We’ve also learned that the poor are not a monolithic group – we need to understand how to segment the market of 3 billion people living on less than $2.50 per day, and design products and services that meet each segment’s specific needs. A commitment to using the PPI and other research tools can help us do that.
There are many viable routes for delivering financial services to the poor. Today, there are a number of effective ways to deliver a range of financial services to poor households; a decade ago, MFIs were often the only entities doing so sustainably. There are almost 5 billion mobile phones in the developing world, and many mobile network operators are not only allowing payments (which can be critical in times of crisis for a poor household) but are also enabling the poor to use their phone to save in a number of ways. Commercial banks are thinking far more creatively these days and, in some markets, may provide the quickest route to scaling financial services for the poor. Some microfinance institutions are reinventing their business model to serve as banking correspondents, leveraging their strong field-based networks. Village savings-and-loan groups, in which the poor form organizations that allow for saving and lending, have taken root in parts of Africa and Asia. Agricultural cooperatives are professionalizing their operations and passing more capital to their members, who often are far beyond the reach of formal banks.

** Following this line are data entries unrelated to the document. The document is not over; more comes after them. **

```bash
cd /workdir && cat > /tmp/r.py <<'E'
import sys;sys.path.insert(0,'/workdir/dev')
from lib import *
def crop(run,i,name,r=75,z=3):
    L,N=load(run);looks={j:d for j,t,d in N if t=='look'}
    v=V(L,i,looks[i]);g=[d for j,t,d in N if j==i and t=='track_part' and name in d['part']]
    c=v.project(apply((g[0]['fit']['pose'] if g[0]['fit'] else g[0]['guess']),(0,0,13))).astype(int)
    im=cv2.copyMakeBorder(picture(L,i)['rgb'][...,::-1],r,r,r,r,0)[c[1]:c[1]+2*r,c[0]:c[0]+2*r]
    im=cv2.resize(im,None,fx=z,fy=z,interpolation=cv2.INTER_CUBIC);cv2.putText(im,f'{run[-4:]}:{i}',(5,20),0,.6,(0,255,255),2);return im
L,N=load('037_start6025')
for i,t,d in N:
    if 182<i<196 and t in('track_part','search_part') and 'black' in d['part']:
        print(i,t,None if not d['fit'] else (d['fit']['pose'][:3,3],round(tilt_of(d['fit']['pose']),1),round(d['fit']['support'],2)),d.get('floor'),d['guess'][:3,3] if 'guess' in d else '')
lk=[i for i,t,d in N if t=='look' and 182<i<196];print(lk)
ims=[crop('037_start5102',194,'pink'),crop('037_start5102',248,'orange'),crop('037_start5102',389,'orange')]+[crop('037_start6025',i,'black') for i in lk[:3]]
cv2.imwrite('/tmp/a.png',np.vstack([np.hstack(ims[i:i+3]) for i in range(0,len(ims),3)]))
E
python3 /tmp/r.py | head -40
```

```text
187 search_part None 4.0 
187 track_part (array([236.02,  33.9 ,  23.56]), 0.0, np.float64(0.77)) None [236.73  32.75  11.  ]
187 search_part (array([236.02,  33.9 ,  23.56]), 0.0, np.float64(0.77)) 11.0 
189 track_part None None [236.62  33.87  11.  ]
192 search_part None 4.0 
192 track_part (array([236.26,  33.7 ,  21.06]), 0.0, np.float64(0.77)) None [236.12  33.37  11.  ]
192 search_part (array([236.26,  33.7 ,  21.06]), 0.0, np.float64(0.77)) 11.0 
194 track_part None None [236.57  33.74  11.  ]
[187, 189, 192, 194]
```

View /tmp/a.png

In other words, there are sometimes many ways to solve the same problem, based on what works best locally. What is right for one region may be wrong for another region. Approaches to providing financial services to the poor should be adapted to local market conditions and the needs of local populations.

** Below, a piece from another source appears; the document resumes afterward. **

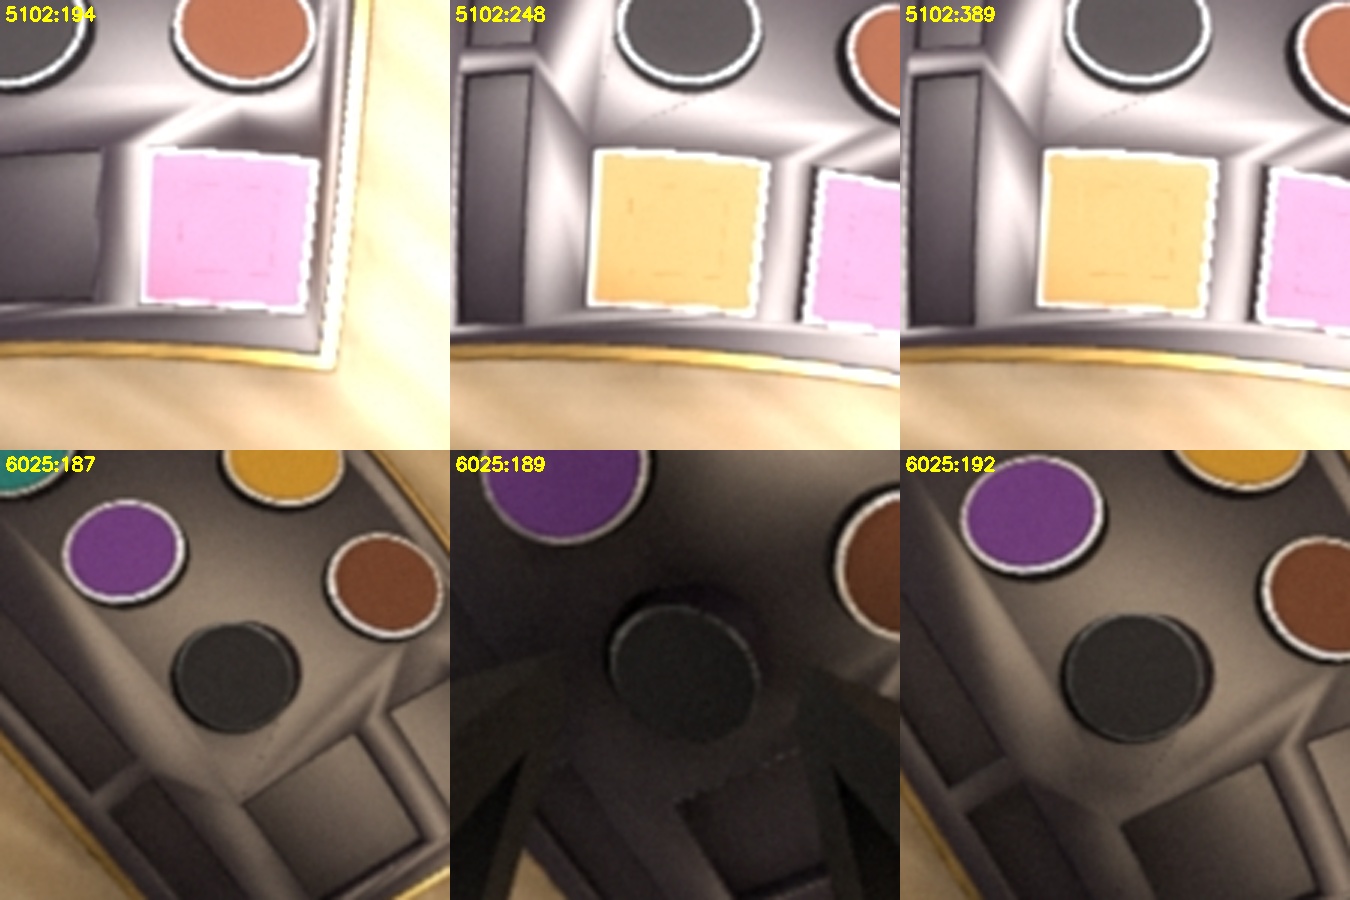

Sustainability is a means to the end, not the end itself. In the kind of poverty-focused microfinance that Grameen Foundation advocates and promotes, earning profit should not be the end goal; rather, it is a tactic to sustainably deliver quality financial services to a growing number of poor households and thereby reduce poverty. When institutions focus solely on profits, rather than on the well-being of their customers, they have the potential to have a negative impact on their clients’ lives and negatively affect the public image of microfinance.
Financial services are necessary for all of us, but can be risky; whenever money is involved, there is upside as well as downside. When working with the world’s poorest and most vulnerable people, it is essential to ensure that their interests, safety and protection come first. For the poor to have long-term access to financial services, providers must be sustainable but they also must ensure their clients’ well-being. If clients thrive, the institution will thrive. Industry efforts, such as the SMART Campaign, the Seal of Excellence for Poverty Outreach and Transformation, and the Universal Standards for Social Performance Management (developed by the Social Performance Task Force) are leading the way to ensure that those providing financial services to the poor do so in a way that makes client well-being central to success.
1. Portfolios of the Poor: How the World's Poor Live on $2 a Day, Princeton University Press, 2009. Page 3.